By Andy Furman
NKyTribune reporter
It was a time for Joe Meyer not only to look back – but forward as well. And he did so, Thursday afternoon at a sold out – close to 350 businesspeople and friends — at the Radisson Hotel, as a special guest speaker for the Covington Business Council (CBC).
As Mayor – he served as Covington’s Mayor the past eight years, it was his, well, Swan Song – his State of the City Address.
He will not run in November.
“I want to look back as well as forward,” Meyer said.
Meyer has had a distinguished political career. He was a state representative and a state senator – 15 years in the Kentucky General Assembly, – senior policy advisor for the state auditor, and a member of the governor’s cabinet as Secretary of Education and Workforce Development.
That’s 45 years of government service – but, he said, “Mayor of Covington has been not only the most challenging – but the most rewarding.”
Meyer claims he was officially retired when a number of Covington residents helped recruit him to run for Mayor.
“We knew then,” he said, “Covington government was broken. I just didn’t have an idea of how badly it was broken.”
When he got to City Hall after the election, he remembers, the city manager forbade city staff to talk to him unless their supervisor was present. To get administrative support he said he had to hire an assistant and pay her out of his own pocket.
“In 2013, the state auditor conducted a comprehensive review of Covington’s finance department, making several recommendations for improvement; from the failure to have adequate policies and procedures in place to violations of state law,” he said.
In fact, he said it took years – until 2024 – for the city of Covington to have a clean audit.
Meyer confronted and reconstructed the administrative and management foundation of the city government.
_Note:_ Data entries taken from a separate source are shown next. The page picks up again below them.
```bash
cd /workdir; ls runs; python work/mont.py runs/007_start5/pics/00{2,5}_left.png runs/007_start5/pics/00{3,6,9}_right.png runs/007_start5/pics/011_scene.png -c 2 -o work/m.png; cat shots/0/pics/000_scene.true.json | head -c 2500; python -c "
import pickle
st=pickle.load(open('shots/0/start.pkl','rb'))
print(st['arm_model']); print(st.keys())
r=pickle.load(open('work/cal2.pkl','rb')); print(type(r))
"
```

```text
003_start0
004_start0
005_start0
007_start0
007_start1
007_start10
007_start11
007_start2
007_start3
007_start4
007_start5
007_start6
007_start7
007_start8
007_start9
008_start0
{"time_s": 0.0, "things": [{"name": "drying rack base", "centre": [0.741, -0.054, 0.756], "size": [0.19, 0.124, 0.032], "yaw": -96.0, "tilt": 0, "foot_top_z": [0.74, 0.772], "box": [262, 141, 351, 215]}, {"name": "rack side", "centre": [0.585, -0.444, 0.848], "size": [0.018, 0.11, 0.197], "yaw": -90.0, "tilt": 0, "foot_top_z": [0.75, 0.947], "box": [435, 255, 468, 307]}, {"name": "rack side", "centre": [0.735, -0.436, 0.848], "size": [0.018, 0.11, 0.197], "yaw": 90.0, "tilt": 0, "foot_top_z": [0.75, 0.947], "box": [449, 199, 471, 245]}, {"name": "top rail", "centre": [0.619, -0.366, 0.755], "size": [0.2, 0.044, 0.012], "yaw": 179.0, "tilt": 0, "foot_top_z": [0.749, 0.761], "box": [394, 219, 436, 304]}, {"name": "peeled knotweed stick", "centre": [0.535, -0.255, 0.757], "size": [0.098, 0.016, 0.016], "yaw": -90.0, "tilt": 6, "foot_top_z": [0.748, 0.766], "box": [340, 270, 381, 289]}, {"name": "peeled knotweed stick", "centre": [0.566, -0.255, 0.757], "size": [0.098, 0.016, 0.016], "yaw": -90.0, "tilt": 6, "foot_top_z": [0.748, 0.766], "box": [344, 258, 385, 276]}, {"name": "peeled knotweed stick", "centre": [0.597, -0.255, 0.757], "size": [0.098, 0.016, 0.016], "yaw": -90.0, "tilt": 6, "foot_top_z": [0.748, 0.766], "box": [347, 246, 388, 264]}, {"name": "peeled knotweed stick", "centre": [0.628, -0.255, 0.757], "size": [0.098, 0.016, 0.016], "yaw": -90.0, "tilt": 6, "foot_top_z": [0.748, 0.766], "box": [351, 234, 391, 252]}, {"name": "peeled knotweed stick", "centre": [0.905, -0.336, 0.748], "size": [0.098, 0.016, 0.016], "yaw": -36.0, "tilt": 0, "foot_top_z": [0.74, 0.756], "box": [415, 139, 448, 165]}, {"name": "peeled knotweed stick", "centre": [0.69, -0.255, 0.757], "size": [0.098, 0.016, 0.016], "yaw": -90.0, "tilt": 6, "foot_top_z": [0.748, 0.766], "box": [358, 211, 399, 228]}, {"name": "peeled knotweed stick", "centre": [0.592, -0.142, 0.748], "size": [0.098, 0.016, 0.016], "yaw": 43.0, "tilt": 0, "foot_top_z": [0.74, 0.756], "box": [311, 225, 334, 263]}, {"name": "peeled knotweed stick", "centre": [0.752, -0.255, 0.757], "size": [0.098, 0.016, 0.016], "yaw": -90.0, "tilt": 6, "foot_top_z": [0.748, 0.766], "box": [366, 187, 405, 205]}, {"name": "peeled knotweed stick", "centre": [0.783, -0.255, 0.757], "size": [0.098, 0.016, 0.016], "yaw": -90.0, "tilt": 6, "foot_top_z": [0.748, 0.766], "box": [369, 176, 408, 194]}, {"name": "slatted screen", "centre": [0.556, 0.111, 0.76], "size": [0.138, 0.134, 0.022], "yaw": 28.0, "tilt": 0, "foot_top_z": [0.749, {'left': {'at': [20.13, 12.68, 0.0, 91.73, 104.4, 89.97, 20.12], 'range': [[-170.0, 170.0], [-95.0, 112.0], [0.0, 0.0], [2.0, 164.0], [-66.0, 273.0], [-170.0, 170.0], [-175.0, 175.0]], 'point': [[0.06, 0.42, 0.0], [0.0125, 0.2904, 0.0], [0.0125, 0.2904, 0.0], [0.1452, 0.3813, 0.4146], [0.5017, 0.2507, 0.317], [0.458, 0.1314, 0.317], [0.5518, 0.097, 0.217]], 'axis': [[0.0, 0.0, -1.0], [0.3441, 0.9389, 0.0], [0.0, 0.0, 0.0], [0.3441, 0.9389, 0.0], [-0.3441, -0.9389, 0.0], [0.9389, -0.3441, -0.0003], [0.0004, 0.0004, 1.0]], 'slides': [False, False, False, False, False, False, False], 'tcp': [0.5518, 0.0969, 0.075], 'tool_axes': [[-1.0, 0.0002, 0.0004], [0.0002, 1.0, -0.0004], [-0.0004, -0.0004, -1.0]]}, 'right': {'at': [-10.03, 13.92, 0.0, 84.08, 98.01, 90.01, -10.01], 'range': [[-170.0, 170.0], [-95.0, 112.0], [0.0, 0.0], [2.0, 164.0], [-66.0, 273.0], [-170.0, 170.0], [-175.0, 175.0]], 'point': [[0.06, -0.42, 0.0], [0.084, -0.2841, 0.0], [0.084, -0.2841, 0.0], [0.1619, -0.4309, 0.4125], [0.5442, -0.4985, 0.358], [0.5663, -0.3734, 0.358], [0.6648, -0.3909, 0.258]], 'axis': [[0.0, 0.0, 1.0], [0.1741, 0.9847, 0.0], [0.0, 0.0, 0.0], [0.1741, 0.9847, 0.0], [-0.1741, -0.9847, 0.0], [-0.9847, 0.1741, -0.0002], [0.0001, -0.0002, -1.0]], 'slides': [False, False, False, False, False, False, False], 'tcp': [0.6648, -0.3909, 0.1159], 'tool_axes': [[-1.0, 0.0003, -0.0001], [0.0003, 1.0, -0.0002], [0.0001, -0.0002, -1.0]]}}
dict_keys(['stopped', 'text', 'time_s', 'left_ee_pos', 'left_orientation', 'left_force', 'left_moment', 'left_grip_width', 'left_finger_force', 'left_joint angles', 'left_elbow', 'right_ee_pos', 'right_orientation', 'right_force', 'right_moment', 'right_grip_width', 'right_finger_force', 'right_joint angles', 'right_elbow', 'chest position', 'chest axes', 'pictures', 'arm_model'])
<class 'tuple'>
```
“We addressed personnel, attitude, values, policies and procedures, technology, transparency, orderliness of the commission meetings, communications with the people of our city,” he said.
Today, he says – it shows – the quality and professionalism of the city and staff are much, much better.
The Brent Spence Bridge is the largest public works project in the history of Covington.
“We had serious concerns about the project’s funding and size and impact on the city,” Meyer related to the group. “We were not willing to roll over and accept our fate. We fought and won. The project is being built without tolls and the width of the new bridge was reduced by 42 percent.”
The conversation turned to 2019 when the Covington IRS processing facility closed.
“We knew it was coming since 2016,” Meyer said. “It was a huge hit to budget and downtown but a significant opportunity to reimage this part of the city.”
The mayor said the city went through a master planning process that engaged hundreds of people to create a vision and masterplan that reflected Covington values and aspirations.
The city intentionally developed a pedestrian friendly, human first economic development strategy, he said. And today the infrastructure between 4th and 3rd streets is under construction, two major developments are under contract, the Drees Townhomes, and the Silverman 257-unit apartment complex and funding for the relocation of Chase Law School and the NKU campus of the UK Medical School all in place.
New leadership in the economic development department introduced a new level of vision, effectiveness, and trust Meyer said.
“You can feel the change – you can see the change,” he said.
The creativity of the Economic Development Department — Clive the Alien, the Pride Parade, public art, the Authenti-CITY Awards, the “Unapologetically Covington” branding all create a personality and vibe that attracts businesses and talent, he said.
Meyer promised a new City Hall between 6th and 7th on Scott, with ground-breaking set for October 29th.
“But with all the changes, Covington is still very much a blue-collar town, with people struggling day-to-day aspiring for a better quality of life,” he said.
But what strides this city has made. Meyer cites a past USA Today headline that the U.S. Department of HUD named Covington, Kentucky, the most blighted city in the United States of America.
But in 2024, Money Magazine recognized Covington as one of the “50 best places to live in the United States.”
“As I leave,” he said, “I want to put our city government in the best position possible to continue its progress.”
When he opened for questions after his talk, he was asked, “What’s Next?”
“If things continue, I might run for President.”